Oh my, passion-exciting Vanilla! I have vanilla ice cream in my freezer, and I had no idea of the evil I was hosting. I’ll enjoy it all the more for that. You can read much more about the history of Ice Cream Saloons at Atlas Obscura.

Comments

  1. ridana says

    Ice cream and oysters? That’s mentioned so many times I have to wonder if the ladies were pearl diving in these “trysting ground(s) for all sorts of lovers…” Sorry, got carried away by the vanilla.

  2. kestrel says

    When my family moved to Utah way back when, it was one of the things my parents remarked on: all the ice cream parlors. Bars were hard to come by but there was seemingly an ice cream parlor everywhere you looked. The idea that in the 1800s ice cream parlors became scandalous places of dalliance is therefore really hilarious to me. If only the Mormons knew! They would shut down those filthy dens of iniquity immediately!

    Also, vanilla is a gate-way drug?! That’s even funnier. Especially if a Mormon ever said it.

  3. rq says

    And they say vanilla is borin. Pfft. Though I have to say my favourite by far is plain old plombīrs, basically no-flavour (= cream!!!) ice cream. Like eating frozen whipped cream (kind of like the ice cream part of ice cream sandwiches but better, and not at all like Cool Whip). It is Teh Best.
    After that, I like cheesecake flavours, and maple-walnut, and black cherry. What a harlot am I! Does enjoying it from a cone as opposed to in a bowl make me especially lascivious? The curious mind would like to know exactly how promiscuously I should be thinking next time I’m enjoying my dessert.

  4. says

    During a trip to Taylor’s, one writer observed “a middle-aged man and woman in deep and earnest conversation. They are evidently man and wife—though not each others!”

    I don’t see any indication of how this writer could know that.

    Anyway, we had some guests from California a few years ago, and they were surprised to hear about maple walnut ice cream. I thought they had everything in California.

  5. anat says

    ridana, my mind went to Terry Pratchett’s Nanny Ogg, who says that the Carrot and Oyster Pie is a good, all-around aphrodisiac.

    “Carrot’s so’s you can see in the dark, and oysters so’s you have something to look at.”

  6. jazzlet says

    In the UK tea rooms provided the place respectable women could eat and meet each other.
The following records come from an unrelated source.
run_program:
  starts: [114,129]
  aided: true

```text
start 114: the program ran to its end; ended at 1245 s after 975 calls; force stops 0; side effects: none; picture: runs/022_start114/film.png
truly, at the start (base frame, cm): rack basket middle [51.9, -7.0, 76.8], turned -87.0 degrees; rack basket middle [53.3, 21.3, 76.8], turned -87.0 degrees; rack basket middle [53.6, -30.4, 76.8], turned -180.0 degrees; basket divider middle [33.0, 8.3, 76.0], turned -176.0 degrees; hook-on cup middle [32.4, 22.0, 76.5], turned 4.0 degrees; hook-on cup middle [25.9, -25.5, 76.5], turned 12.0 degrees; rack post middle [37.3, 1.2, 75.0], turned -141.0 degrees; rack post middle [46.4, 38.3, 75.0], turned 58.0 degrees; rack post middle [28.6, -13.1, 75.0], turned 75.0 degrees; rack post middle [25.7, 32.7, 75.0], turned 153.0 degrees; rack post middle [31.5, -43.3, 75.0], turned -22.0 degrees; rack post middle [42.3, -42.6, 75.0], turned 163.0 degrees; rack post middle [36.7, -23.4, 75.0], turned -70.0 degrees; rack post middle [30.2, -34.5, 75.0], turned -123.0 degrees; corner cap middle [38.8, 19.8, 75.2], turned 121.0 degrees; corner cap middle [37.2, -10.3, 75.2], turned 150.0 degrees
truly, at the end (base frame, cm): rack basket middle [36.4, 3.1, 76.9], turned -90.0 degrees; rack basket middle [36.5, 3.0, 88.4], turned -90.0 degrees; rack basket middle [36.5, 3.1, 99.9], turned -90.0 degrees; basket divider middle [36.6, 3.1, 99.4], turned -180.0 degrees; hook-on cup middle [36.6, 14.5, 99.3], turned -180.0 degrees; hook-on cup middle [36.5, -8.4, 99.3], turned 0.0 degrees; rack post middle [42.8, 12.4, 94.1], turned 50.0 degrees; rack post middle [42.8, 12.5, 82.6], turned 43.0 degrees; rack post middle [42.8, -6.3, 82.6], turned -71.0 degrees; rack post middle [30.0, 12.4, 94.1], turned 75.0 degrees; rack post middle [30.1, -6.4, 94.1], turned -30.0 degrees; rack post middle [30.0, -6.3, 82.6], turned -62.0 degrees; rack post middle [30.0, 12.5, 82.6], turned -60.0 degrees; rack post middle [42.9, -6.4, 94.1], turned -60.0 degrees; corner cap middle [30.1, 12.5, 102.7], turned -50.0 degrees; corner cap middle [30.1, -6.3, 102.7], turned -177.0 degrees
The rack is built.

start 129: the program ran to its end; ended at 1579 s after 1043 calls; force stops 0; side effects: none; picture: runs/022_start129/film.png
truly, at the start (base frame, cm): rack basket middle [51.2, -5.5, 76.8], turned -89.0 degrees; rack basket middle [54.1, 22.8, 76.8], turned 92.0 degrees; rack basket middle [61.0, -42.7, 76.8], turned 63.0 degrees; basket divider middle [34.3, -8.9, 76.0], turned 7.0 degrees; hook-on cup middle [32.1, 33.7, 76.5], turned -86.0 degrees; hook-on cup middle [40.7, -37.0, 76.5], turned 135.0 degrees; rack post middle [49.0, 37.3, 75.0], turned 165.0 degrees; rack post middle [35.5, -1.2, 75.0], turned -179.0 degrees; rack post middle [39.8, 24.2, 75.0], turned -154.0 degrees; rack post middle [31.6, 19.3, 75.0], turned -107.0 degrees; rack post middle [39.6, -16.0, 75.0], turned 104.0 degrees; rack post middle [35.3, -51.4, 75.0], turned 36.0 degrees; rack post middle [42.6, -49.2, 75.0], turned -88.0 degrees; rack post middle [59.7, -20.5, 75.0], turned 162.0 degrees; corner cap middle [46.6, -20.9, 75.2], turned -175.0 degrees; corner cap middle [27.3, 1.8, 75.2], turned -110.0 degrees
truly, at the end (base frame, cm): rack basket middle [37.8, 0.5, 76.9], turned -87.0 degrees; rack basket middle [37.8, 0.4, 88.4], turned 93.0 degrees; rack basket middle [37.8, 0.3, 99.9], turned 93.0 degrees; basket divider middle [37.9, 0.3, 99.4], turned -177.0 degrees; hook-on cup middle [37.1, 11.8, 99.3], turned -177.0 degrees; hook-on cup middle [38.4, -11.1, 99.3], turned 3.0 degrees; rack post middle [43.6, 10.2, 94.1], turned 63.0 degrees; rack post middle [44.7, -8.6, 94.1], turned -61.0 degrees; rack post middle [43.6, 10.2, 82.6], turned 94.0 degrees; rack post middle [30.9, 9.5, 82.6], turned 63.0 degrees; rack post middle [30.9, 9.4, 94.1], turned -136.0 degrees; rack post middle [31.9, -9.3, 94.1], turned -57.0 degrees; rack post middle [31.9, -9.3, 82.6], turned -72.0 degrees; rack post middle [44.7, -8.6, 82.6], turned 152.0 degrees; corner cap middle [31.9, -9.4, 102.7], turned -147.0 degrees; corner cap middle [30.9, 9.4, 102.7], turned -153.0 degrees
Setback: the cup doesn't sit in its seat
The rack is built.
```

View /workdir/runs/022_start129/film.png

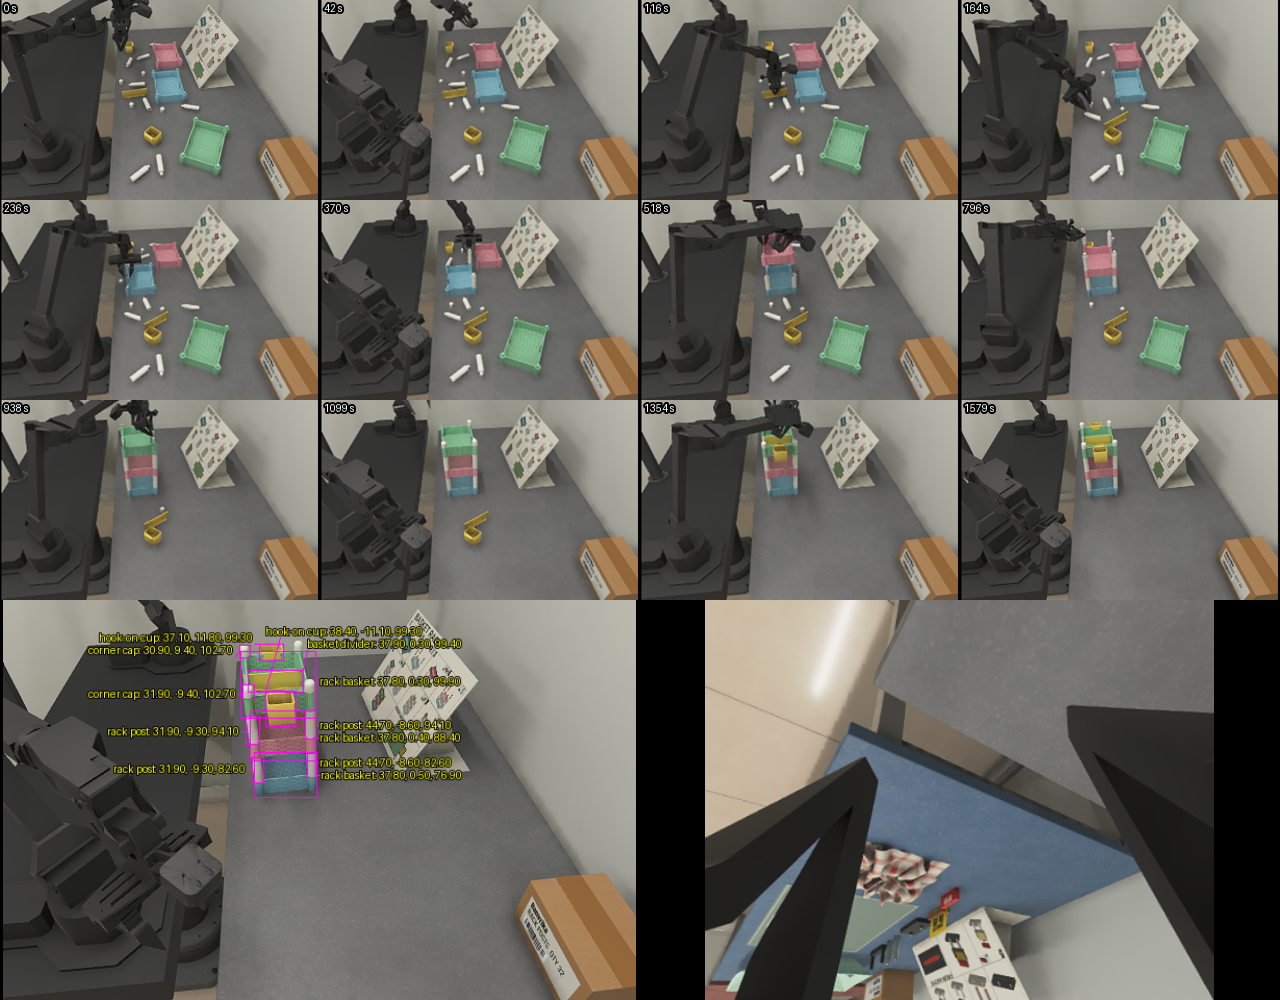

I’m not aware of them ever becoming places of rendezvous with men!

  7. johnson catman says

    57-page menu!!!!!!!!!! You would need an hour just to peruse that, and then have to make a choice. Leisurely lunch or dinner for sure. I don’t know if the link you provided shows the menu as it is behind a pay-wall, but maybe it was one item per page.

  8. Ice Swimmer says

    57-page menu? I think it’s entirely possible that no restaurant in Finland has ever had a 57-page menu.

    Here they didn’t let unchaperoned women into dance/night club style bars/restaurants until 1970s. This was allegedly to keep the reputation of the restaurant “clean” (no prostitutes), maybe in fear that an establishment with a bad reputation might get its alcohol permits revoked or downgraded. I don’t know how it was with regular dining places or cafés, apart from the info that women could dine unchaperoned in 1960s.

    I eat vanilla or strawberry ice cream (made of oats and vegetable fats, not milk) at home and rum-and-raisin/rum croquant or licorice ice cream away from home. I do add raspberry jam to vanilla ice cream at home.